Monday, May. 16, 1927

Booms

Coolidge. At No. 15 Dupont Circle, President Coolidge, Republican National Committee Chairman William M. Butler, and ten potent Republicans* breakfasted on grapefruit, bacon, eggs, sausage, hot cakes. They then listened to Chairman Butler's report on his just completed Western tour.

Said Mr. Butler, in effect: Western Republicans are very fond of President Coolidge. The third term bogey strikes terror nowhere. Nobody is considering any 1928 candidate other than the President.

Woollen. Thomas Taggart, boss Democrat of Indiana, likes to take his delegates to the national conventions lined up behind one Indianian whom they more or less seriously advance for nomination. Later he swings their votes in line behind some other section's candidate. But there is always the chance that the Indiana man will be one of the men and bring glory to Indiana and Boss Taggart.

So it was in 1912, when the Taggart man was the late Thomas R. Marshall. In 1920, Mr. Marshall failed to repeat, but in 1924 it looked much as though Boss Taggart had engineered successfully-- until the late Senator Samuel M. Ralston (a perfunctory Taggart man that year) withdrew his name.

At Democratic State Committee meeting last week, Boss Taggart named his leading man for 1928-- the Indianapolis banker Evans Woollen. It was explained that Democrats were looking for a Midwestern candidate; that Mr. Woollen would receive nationwide support.

A nationwide introduction will first be necessary but in making it, Boss Taggart will not lack for good things to say. President of the Fletcher Savings & Trust Co., a neat, grey man of 62, Candidate Woollen has frequently displayed fortitude combined with his philosophy. He bolted the Bryan organization in 1896. He told farmers who deposit in his bank that, sorry though he was for them, he viewed the McNary-Haugen farm relief scheme with alarm. Similarly he has risked the displeasure of manufacturers by denouncing high tariff time and again.
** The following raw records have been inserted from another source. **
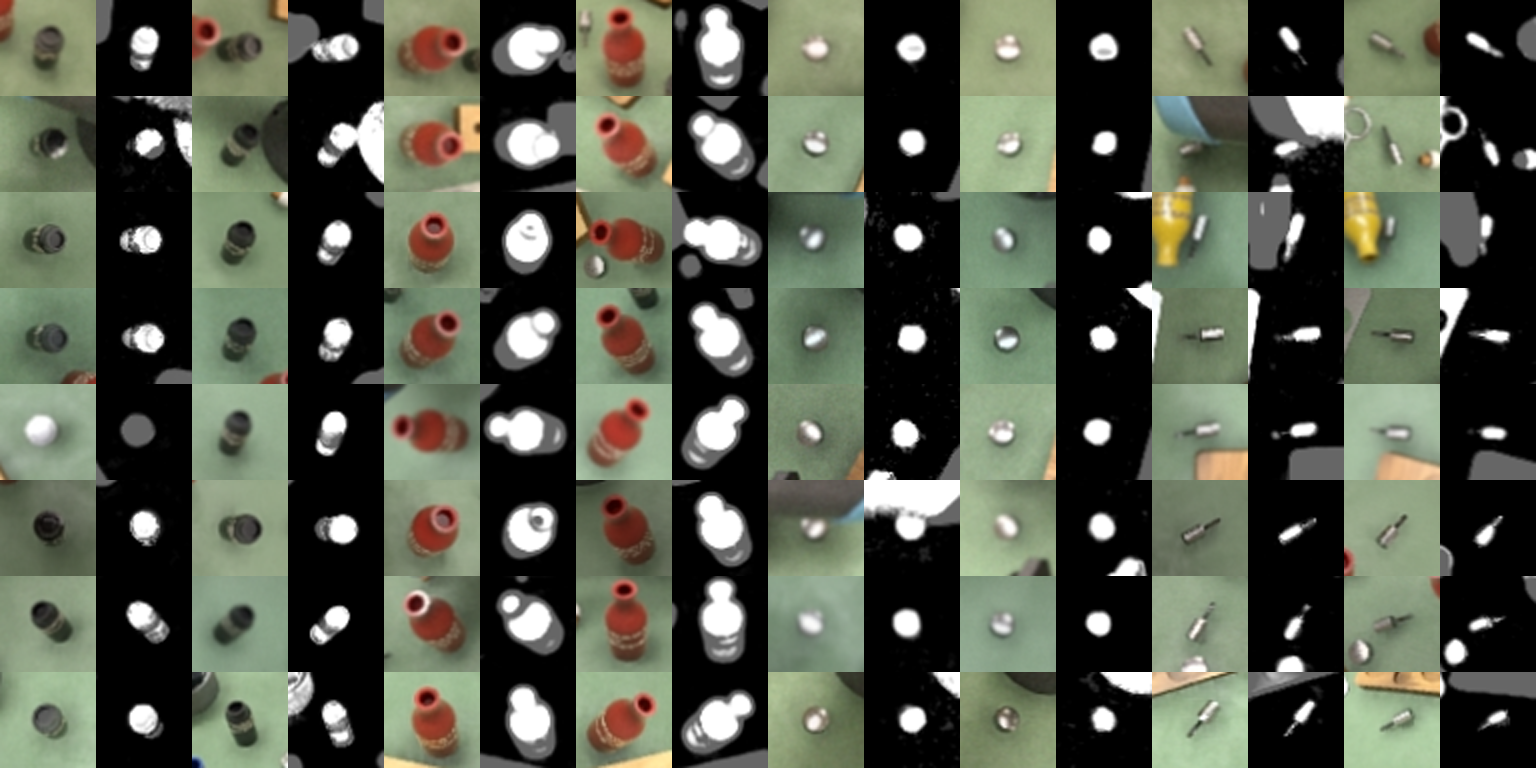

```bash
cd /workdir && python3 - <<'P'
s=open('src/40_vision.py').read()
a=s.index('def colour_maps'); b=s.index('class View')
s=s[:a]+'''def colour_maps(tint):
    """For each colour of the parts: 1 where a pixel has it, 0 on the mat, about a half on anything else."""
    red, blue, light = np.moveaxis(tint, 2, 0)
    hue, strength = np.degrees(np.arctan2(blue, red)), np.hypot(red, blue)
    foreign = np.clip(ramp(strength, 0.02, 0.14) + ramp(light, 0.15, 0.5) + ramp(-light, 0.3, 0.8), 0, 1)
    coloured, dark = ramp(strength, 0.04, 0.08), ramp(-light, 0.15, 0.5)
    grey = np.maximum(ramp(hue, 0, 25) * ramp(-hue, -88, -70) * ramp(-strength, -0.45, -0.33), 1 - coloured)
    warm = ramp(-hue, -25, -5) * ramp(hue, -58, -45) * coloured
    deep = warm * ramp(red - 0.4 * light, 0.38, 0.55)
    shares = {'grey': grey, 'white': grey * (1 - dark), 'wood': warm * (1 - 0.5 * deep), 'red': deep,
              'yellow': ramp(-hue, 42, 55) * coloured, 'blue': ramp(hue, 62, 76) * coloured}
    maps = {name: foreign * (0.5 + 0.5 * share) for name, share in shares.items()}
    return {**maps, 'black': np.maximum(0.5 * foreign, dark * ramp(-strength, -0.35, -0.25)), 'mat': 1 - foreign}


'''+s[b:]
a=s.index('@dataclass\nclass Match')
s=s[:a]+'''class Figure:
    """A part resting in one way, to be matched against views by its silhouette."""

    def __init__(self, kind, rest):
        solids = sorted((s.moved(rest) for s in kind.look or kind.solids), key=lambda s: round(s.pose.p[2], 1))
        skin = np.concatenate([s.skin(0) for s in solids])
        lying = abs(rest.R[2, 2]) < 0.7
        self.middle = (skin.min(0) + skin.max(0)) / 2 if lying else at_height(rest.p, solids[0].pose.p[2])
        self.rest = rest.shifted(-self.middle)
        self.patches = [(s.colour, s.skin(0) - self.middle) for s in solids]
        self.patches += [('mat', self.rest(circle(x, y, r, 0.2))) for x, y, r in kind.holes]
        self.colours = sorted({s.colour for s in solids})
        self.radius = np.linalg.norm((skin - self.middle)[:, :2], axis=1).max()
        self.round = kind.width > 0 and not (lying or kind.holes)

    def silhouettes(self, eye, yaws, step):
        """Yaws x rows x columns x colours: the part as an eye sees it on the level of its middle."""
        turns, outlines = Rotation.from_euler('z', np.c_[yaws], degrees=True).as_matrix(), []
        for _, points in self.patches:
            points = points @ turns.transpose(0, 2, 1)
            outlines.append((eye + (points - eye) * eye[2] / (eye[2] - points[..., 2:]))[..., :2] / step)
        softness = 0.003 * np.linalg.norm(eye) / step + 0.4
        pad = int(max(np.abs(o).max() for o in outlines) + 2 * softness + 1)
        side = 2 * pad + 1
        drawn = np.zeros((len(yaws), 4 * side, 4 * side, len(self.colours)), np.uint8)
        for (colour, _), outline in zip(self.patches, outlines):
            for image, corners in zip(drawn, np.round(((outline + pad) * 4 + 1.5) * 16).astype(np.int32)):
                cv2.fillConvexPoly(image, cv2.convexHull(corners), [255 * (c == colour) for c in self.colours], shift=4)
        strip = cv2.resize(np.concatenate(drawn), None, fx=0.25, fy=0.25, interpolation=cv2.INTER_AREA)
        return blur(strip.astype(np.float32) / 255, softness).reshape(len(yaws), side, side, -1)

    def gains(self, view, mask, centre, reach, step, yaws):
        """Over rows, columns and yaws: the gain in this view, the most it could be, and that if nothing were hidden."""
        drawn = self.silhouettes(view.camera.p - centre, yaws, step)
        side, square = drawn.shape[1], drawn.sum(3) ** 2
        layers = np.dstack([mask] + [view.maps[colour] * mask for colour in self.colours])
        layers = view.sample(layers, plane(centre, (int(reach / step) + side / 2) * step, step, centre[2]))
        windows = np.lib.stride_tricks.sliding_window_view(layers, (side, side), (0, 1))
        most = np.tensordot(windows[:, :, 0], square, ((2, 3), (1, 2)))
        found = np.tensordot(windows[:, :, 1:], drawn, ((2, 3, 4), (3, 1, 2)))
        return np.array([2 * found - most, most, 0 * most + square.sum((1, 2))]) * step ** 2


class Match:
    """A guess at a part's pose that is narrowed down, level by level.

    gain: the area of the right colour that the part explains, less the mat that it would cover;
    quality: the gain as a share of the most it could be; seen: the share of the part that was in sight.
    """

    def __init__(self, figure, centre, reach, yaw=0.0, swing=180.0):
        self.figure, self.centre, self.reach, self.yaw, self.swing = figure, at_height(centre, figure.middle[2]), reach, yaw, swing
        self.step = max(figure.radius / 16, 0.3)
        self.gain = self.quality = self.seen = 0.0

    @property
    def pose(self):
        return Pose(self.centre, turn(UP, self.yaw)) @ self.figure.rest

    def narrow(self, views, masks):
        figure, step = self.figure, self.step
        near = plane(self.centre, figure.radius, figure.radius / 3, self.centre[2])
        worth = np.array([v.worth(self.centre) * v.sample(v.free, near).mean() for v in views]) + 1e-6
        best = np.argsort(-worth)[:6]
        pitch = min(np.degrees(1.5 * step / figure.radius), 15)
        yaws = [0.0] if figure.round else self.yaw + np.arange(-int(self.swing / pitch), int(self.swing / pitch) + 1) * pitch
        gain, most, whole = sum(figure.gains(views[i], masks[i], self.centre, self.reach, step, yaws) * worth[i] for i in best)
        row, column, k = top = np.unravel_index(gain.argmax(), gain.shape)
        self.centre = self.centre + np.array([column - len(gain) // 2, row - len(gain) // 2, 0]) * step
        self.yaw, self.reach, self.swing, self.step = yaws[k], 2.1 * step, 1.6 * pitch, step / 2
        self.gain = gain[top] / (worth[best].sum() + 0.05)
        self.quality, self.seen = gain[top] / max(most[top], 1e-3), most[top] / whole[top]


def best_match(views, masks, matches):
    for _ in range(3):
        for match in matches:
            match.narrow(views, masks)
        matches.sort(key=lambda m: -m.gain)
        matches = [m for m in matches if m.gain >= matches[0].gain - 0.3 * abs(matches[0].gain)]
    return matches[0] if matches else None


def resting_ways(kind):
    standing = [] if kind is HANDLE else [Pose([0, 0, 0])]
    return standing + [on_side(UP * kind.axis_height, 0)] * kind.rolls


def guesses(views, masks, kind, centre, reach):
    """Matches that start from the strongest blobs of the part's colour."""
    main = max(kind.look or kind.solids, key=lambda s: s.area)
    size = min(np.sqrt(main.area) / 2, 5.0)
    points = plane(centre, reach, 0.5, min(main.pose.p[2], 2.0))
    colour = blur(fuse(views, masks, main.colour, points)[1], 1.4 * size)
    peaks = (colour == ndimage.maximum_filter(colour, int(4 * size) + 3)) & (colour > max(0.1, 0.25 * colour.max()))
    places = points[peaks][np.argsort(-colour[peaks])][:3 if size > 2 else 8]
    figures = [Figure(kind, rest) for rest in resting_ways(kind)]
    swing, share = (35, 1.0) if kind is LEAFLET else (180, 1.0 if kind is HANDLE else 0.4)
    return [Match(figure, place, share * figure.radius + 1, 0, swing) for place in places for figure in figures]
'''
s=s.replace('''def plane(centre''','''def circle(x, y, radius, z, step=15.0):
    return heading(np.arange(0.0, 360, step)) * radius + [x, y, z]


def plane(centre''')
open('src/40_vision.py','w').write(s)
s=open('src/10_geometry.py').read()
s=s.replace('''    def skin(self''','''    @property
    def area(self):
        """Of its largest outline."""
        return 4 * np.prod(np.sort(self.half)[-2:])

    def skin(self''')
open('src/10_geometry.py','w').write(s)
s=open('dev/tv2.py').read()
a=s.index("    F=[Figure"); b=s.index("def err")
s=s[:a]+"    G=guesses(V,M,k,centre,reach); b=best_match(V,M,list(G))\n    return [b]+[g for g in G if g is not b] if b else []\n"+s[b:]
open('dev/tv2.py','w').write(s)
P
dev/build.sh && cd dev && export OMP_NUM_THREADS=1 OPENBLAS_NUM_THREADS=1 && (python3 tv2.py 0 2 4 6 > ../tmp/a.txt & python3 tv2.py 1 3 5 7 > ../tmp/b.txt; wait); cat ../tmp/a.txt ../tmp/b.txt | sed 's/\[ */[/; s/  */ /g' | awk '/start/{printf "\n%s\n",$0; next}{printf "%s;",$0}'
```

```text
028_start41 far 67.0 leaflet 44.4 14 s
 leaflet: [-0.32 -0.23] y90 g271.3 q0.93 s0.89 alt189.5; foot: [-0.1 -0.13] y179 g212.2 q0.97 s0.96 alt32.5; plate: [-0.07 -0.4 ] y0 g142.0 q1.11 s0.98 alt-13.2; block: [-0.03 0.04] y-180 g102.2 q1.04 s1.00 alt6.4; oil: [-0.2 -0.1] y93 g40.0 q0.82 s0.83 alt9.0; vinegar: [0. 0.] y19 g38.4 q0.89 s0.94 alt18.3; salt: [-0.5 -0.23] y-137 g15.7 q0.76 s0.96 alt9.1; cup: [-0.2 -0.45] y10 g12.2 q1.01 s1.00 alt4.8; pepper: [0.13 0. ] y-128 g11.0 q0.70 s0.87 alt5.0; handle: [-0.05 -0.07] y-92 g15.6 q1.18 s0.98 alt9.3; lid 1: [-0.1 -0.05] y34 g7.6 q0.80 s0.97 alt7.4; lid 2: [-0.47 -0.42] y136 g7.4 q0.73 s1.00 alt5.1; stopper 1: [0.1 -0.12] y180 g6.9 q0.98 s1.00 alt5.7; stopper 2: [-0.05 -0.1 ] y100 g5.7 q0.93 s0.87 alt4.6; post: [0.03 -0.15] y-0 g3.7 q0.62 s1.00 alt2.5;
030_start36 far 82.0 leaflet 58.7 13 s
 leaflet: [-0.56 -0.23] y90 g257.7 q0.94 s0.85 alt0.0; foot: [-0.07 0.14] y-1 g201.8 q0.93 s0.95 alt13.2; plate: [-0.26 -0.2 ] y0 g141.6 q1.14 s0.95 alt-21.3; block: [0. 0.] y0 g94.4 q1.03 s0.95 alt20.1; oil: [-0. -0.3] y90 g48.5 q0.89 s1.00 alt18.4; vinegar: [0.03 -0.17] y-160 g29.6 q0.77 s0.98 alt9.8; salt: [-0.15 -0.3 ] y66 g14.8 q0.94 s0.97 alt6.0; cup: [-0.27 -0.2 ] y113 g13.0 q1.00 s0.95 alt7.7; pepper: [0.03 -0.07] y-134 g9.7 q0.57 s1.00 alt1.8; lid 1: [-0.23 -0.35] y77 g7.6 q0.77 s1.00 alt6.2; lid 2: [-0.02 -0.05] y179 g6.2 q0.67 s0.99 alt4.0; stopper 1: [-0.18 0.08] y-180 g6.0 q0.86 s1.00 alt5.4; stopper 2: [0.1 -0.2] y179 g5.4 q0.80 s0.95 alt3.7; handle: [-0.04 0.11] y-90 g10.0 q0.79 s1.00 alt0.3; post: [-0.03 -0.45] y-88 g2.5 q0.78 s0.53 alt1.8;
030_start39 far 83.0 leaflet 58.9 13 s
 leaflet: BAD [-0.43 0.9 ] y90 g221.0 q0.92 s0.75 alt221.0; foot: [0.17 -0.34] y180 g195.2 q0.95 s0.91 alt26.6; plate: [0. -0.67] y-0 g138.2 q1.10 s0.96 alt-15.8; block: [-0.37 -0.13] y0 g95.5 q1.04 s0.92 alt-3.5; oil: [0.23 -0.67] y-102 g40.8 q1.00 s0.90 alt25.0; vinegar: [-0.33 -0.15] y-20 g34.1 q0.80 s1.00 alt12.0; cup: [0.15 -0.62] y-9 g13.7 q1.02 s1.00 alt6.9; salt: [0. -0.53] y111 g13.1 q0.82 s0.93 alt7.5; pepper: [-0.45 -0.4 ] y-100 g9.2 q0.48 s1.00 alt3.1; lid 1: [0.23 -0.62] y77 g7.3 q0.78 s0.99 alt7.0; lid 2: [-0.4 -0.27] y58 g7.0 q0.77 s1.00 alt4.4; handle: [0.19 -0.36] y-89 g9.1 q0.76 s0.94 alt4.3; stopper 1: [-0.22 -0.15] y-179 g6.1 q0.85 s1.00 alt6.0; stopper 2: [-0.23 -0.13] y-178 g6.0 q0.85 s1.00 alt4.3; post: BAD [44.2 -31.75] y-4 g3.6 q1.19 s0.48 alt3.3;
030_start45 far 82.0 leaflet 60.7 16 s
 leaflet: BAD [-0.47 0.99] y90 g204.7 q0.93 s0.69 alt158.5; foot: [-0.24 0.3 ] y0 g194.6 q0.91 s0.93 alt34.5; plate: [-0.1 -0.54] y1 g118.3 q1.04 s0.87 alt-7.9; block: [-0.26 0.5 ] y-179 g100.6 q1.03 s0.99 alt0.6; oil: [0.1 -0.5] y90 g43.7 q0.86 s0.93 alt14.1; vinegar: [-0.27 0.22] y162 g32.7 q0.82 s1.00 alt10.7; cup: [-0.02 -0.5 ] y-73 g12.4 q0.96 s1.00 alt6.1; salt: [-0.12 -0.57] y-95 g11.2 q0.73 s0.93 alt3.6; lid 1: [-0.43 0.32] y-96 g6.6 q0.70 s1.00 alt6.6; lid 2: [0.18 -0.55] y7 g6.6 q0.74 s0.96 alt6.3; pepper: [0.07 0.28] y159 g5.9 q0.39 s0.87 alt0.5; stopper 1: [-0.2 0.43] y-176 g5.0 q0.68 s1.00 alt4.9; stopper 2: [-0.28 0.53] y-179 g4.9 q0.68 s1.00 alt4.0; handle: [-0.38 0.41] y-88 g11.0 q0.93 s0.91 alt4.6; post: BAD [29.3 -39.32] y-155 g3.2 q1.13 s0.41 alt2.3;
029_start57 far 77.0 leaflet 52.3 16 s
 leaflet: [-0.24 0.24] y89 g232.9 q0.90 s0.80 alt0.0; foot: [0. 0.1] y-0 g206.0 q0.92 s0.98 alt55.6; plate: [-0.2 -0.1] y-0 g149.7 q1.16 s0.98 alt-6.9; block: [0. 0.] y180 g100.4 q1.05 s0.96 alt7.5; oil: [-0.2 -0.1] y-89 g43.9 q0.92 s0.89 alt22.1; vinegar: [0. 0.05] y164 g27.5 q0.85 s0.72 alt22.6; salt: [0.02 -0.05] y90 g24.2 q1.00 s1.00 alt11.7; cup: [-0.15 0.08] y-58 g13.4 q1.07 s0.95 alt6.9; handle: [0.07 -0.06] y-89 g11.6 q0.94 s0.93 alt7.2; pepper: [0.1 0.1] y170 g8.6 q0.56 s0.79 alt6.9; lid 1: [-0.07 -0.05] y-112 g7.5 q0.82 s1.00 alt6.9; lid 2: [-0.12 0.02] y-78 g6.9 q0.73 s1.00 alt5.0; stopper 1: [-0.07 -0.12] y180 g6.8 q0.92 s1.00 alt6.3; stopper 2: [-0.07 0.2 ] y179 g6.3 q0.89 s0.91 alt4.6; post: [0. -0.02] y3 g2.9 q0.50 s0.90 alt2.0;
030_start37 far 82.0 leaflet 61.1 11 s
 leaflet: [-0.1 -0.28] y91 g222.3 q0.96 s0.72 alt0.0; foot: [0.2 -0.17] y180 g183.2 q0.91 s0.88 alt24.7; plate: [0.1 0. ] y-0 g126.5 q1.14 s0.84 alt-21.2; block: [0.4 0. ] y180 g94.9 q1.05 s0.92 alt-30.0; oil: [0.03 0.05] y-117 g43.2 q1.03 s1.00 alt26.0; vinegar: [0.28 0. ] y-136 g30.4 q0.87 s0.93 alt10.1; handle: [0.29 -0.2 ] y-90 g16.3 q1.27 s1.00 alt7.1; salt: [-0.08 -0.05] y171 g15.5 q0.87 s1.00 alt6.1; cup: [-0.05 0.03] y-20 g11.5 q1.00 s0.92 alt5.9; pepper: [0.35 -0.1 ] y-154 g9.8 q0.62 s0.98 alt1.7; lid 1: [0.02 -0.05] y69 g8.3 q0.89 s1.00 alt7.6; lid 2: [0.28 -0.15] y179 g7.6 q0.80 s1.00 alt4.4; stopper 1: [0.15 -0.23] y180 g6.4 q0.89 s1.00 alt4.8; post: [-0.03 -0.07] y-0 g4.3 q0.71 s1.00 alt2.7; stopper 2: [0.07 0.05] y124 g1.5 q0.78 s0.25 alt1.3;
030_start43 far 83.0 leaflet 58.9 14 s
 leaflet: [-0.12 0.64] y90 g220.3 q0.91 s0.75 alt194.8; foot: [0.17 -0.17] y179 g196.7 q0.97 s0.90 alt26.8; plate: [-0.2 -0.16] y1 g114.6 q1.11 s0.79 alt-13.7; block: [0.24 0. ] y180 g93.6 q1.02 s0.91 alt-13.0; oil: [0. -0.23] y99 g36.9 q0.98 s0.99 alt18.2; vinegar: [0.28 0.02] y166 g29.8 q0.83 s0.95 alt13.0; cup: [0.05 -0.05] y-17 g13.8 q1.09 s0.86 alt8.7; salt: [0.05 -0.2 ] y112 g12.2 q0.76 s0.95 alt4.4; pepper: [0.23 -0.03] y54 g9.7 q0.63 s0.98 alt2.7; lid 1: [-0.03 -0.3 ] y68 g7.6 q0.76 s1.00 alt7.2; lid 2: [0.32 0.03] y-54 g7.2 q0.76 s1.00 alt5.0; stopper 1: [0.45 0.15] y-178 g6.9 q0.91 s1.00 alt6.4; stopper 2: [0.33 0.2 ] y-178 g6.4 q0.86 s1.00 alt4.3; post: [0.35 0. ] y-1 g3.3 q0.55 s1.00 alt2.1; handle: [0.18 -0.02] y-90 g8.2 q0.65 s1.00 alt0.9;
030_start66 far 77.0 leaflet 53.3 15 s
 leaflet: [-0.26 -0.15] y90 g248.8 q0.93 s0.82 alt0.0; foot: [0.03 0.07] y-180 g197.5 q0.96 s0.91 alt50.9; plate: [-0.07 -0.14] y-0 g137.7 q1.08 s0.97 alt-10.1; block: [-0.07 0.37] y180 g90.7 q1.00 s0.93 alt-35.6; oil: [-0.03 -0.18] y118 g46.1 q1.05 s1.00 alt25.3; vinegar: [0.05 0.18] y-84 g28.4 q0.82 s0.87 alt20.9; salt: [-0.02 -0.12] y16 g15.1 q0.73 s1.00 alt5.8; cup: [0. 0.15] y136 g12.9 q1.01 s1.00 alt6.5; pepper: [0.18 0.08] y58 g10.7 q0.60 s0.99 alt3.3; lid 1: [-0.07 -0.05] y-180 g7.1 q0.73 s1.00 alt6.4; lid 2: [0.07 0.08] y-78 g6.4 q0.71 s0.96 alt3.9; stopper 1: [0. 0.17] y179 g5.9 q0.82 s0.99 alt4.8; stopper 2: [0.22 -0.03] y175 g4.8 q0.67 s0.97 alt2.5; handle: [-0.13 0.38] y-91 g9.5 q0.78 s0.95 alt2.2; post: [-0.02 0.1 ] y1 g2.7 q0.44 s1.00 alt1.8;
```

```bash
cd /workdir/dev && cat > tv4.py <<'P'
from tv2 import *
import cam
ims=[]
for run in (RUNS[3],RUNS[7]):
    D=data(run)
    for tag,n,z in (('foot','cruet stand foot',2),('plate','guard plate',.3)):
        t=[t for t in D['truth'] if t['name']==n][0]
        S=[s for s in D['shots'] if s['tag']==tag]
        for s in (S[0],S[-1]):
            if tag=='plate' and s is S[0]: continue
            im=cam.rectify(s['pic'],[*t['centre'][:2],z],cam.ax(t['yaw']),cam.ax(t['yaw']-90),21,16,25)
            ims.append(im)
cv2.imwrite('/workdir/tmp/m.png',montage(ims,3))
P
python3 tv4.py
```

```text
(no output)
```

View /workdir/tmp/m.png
As to vote-getting, it was Candidate Woollen who gave Senator Arthur R. Robinson a bad scare last autumn as one of the Democratic senatorial aspirants that cut the Republican lead from its normal 100,000 in Indiana to a scant 20,000.

Third Party Talk. Into Baltimore last week rolled the private car of Daniel Willard, President of the Baltimore & Ohio railroad. From it stepped Dr. Nicholas Murray Butler, President of Columbia University, Pierre S. duPont, and a committee of 14 Baltimorans. The party proceeded to a banquet given by the. Southern Maryland Society (composed of Maryland Republicans and Democrats), where, having eaten, Dr. Butler spoke.

Flaying both Republicans and Democrats for neglect of fundamental principles of government, Dr. Butler predicted that liberals of both parties might unite to form a Liberal Third Party. "There is no reason why we should be governed forever by Main Streets and Babbitts," thundered Dr. Butler.

*The ten: Secretaries Kellogg, Wilbur, Mellon, Work; Speaker Longworth; Congressmen Snell, Treadway; Senators Borah, Curtis; C. Bascom Slemp, onetime Secretary to President Coolidge.

*And not, as the N. Y. World mistakenly said last week, Senator James E. Watson. Opposing Senator Watson last autumn was Democrat Albert Stump.